Хмуро и молча грудились вокруг моряки. Никто не напоминал об этом, но все обрядились в парадные тужурки и форменки, надели чистые рубашки, повязали черные флотские галстуки. Даже со спасенными американцами по-братски поделились сорочками и бушлатами, и те ничем не выделялись из экипажа.
Стояли понуро, глядели на флаги, точно каждый видел за ними лица друзей. Только Тося присела на бухту каната, не в силах поднять головы; ее заботливо опекали доктор и Семячкин.
Дженн неожиданно вынесла фотографию матери Митчелла, будто решила: пусть и она посмотрит, пусть попрощается… Один из американцев снял с себя нательный крестик, старательно прикрепил к парусине Мартэна.
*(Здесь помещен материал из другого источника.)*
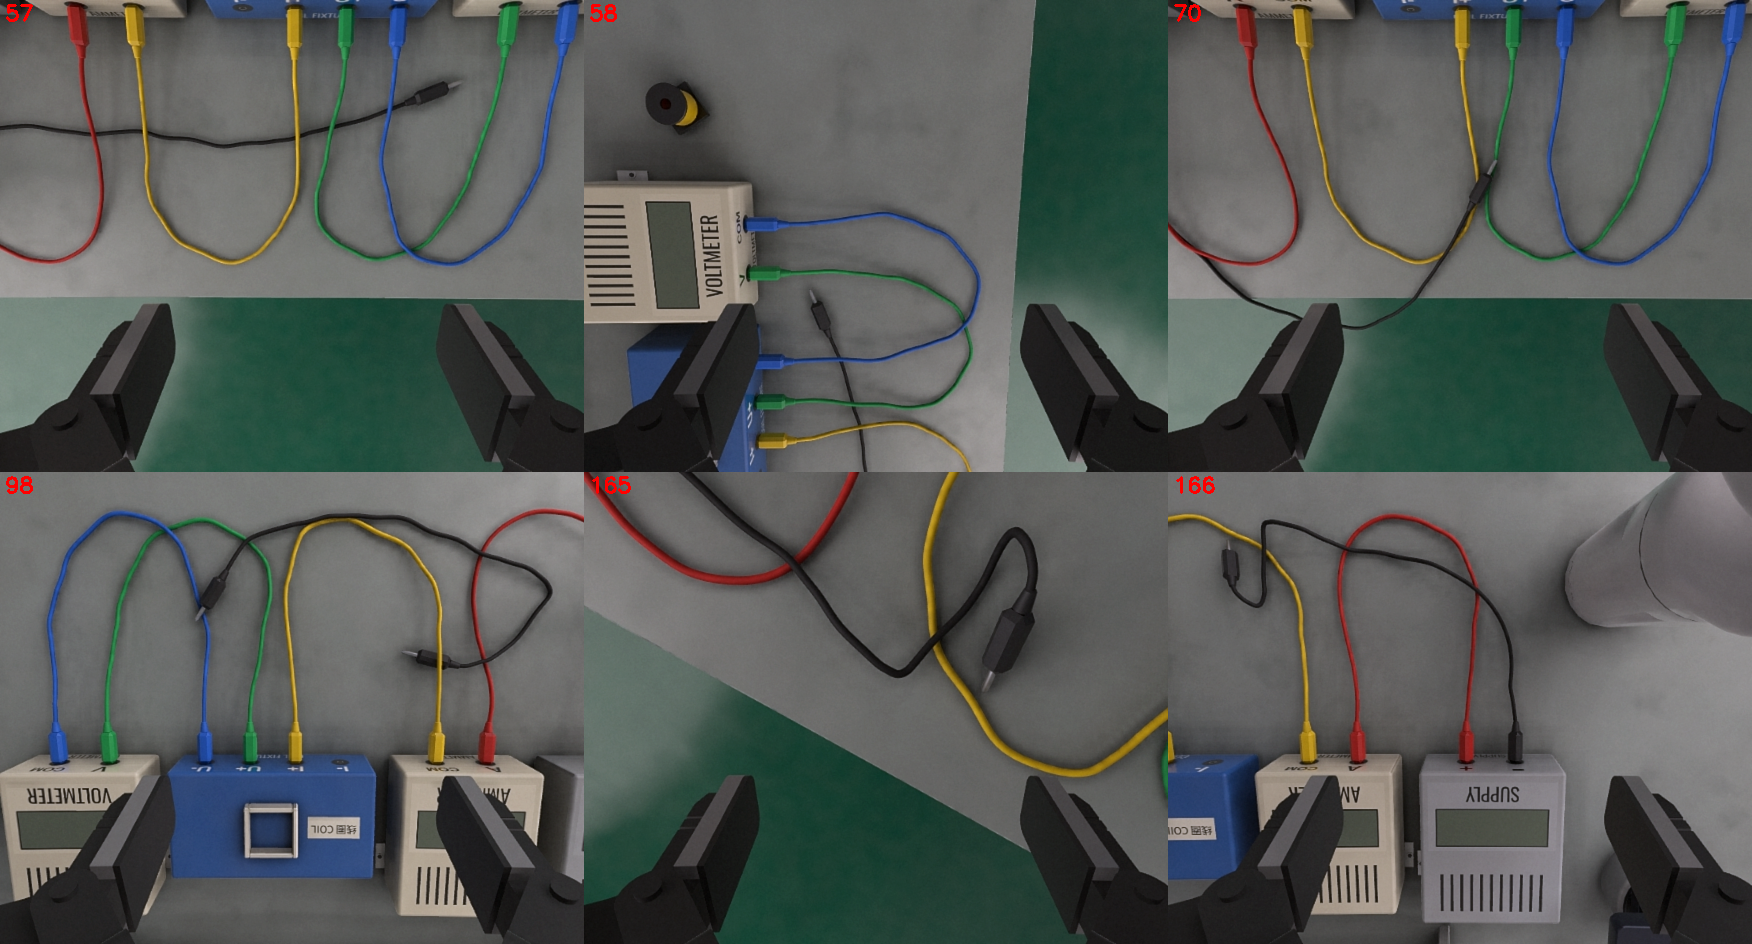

И тогда появились мотористы и матрос-помор, заменивший боцмана. Они принесли венок. Это был спасательный круг, обвитый кумачом и черным сукном. Красная и черная ленты внизу были собраны в бант, концы которого — длинные, в несколько метров, — тянулись траурным шлейфом. Середину круга заполняли цветы из бумаги и древесной крашеной стружки, а по кругу золотом значилась надпись: «Братьям морякам — от экипажа «Кузбасса». И этот венок, не предусмотренный ни им, ни Саввой Ивановичем, сжал Лухманову горло.
— На флаг — смирно! — скомандовал он сдавленным голосом. — Флаг приспустить!
Алое полотнище корабельного флага медленно, печально-торжественно спустилось от гафеля вниз на треть высоты и теперь на ветру трепетало и пламенело почти над головами людей. Ветер шумно свирепствовал в мачтах, в креплениях палубных грузов, в талях шлюпбалок, словно не хотел, чтобы люди забылись в молчаливой задумчивости хотя бы на короткое время. От его порывов «Кузбасс» вздрагивал и стонал. Тучи, казалось, провисли совсем над теплоходом, над плесом и надо льдами, будто и сами хотели взглянуть на погибших, задержаться над ними, как в траурном карауле, но хлесткие бичи ветра их зло торопили, истязали, гнали на юг бесконечными покорными стадами… И лишь патрубки дизеля, то засыпая, то пробуждаясь и спросонок сбиваясь на скороговорку, гундосили что-то свое, неразборчивое, как захудалый дьячок на погосте.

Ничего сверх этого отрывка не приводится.